SeaDoo Spark Forum banner

41 - 60 of 88 Posts

·
Registered
Joined
·
227 Posts
Discussion Starter #41
Fits onto a 1" hose so that the inside diameter is exactly the same and waterflow will not be restricted. I removed rear cover behind seat, loosened front hose clamp, pulled hose out from behind, installed valve, then shoved hose back through front behind, and finally reconnected hose up front. Make sense?
Richie,
I'm going to tackle this job but not sure which panel you removed. Do you mean
under the seat or the body color panel in back of seat. If it is the body panel I can't see how you did it without taking everything apart.
 

·
Registered
Joined
·
14 Posts

·
Registered
Joined
·
227 Posts
Discussion Starter #43
I gave that some consideration but in light of the fact that I installed a flush hose successfully without Ibr removal I decided to leave well enough alone. Keep in mind that the flush port expels water when the ski is on.you can't block the port or you overheat.
 

·
Registered
Joined
·
27 Posts
Did anyone figure out what panel richie is talking about? I also can't see how to do this without taking the body apart completely. I understand how he is explaining to make the cut and install the valve but dont want to have to take the top off if i dont have to.
 

·
Registered
Joined
·
227 Posts
Discussion Starter #45
Yes. He loosened a few central body screws in the back and then removed the color body panel in back of the seat which is wedged in the body panel. The 2 shiny plastic caps in back also need to be removed.
 

·
Registered
Joined
·
31 Posts
I think those from sears are a good idea. I have the shark bite valve, just haven't pulled the top off to look at installing it yet. I'm nervous about the weight of it, and reaching it while sitting on the ski. Those pliers would have to be long. I have a pair of needle nose vise grips and tried to reach them back there, while standing next to the ski.. no go. Doing any of this while on the ski will be very difficult.
 

·
Registered
Joined
·
247 Posts
Hello everyone. New PWC and spark owner. Seems like a lot of maintenance on these sparks.. My head is spinning with all this information. Anyway someone recommended this as a solution to the clamp problem. Thoughts?

Sears.com

OR

Amazon.com: hose pinch pliers
http://www.ebay.com/itm/OEM-BRP-Sea-Doo-OEM-Hose-Pincher-Tool-295000076-/110956570404
This the Sea Doo Hose pincher I had for the RXT and 13 Other Sea Doos!
I NEVER Once needed it or Used it! In the Extremely rare occurrence you need a Tow you would have to be on shore (Unless your Hudini) to attach this clamp. People generally don,t tow you like your a waterskier going 30 MPH. A tow at 5-6 MPH is like going through a wake zone and you would not need a Clamp because the inlet water pressure would Not be Great enough to do any damage.
The maintenance on the Spark is Bare Minimum compared to 2 Strokes.
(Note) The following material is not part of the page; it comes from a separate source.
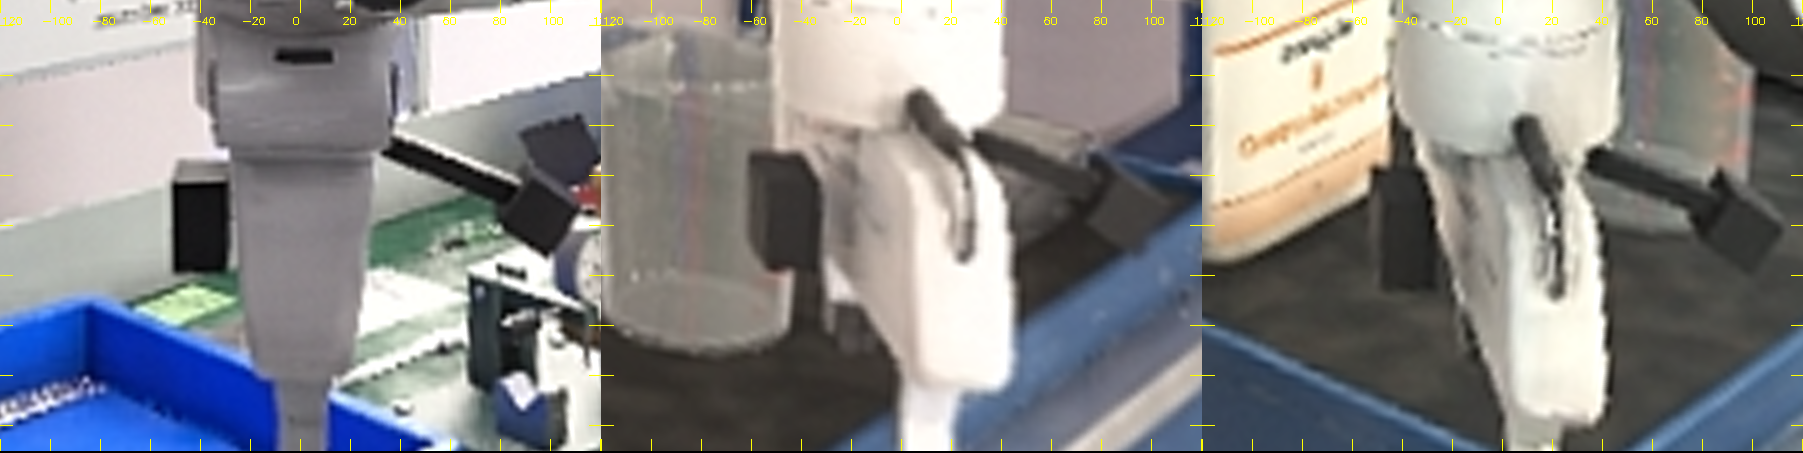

If you don,t ride in salt water ALL you have to really do is Change the Oil and Filter after 100 hours or 1 year (Whichever comes first?) You have to winterize Any ski per the owners manual.
I don,t even carry a clamp on my Spark and go 30 miles down river each ride because I,m not worried about it.
The Main thing a New Jet Skier ca do is make sure their in deep enough water before they gun the engine because Sucking up Junk is the Main $$$ for Newcomers.
 

·
Registered
Joined
·
27 Posts
you need to get a 1" shark bite brass ball valve from home depot. cut the line exactly where the arrow is pointing and install the shutoff valve.
i use mine as a dinghy and tow at 30knots. i use a 75' tow line and it works great. this keeps water from filling the cylinder head.
I popped the top off the other day to zip tie the wiring harness that was rubbing against the engine and blowing fuses. While I was in there, I installed the valve. Was very easy. Just cut off the hose and trimmed it down a bit to make room for the valve. Stuck the valve on and used worm screw clamps to clamp the hose to the valve. Put a few zip ties on the hose to secure it to keep valve from bouncing. Laid the top back on an reached in to work the valve. Tried it both on and off the ski and was able to reach it without much problem. I'm not a very mechanically inclined guy and was worried about doing this, even had some second thoughts about doing it but the ski is still working as normal on the water so I guess I didn't screw it up. Haven't towed the ski yet but if I do I'll let you know. Thanks Richie89
 

·
Registered
Joined
·
247 Posts
We need to know the Inner diameter of the hose your going to put it in? Could be 1/2, garden hoses can be 5/8 or 3/4 and there is a 1 inch version.
 

·
Registered
Joined
·
10 Posts
Clamping water intake hose will towing

On page 72 of the manual it talks about clamping the water supply hose inside the engine compartment to keep water from accumulating in the exhaust system which will enter the engine and cause damage. This hose is the same intake hose you use when you flushing the Seadoo. If you have a flushing unit installed, all you need is a plug that will screw in where you screw in the hose when you flush the unit. This will do the same thing as clamping the hose, preventing water getting into the exhaust system while the engine is not running. Same reason they tell you to start the engine first before turning the water on when you flush it. Installing the plug seem to be easier than trying to pull off the side panel and sticking your hand in where the engine is hot and could cause you injury. If water has not entered the engine/bildge area, I don't don't see how water can get in the hose to the exhaust, unless the exhaust is either at or below water level, then I could see how it could. Just my opinion for what it’s worth.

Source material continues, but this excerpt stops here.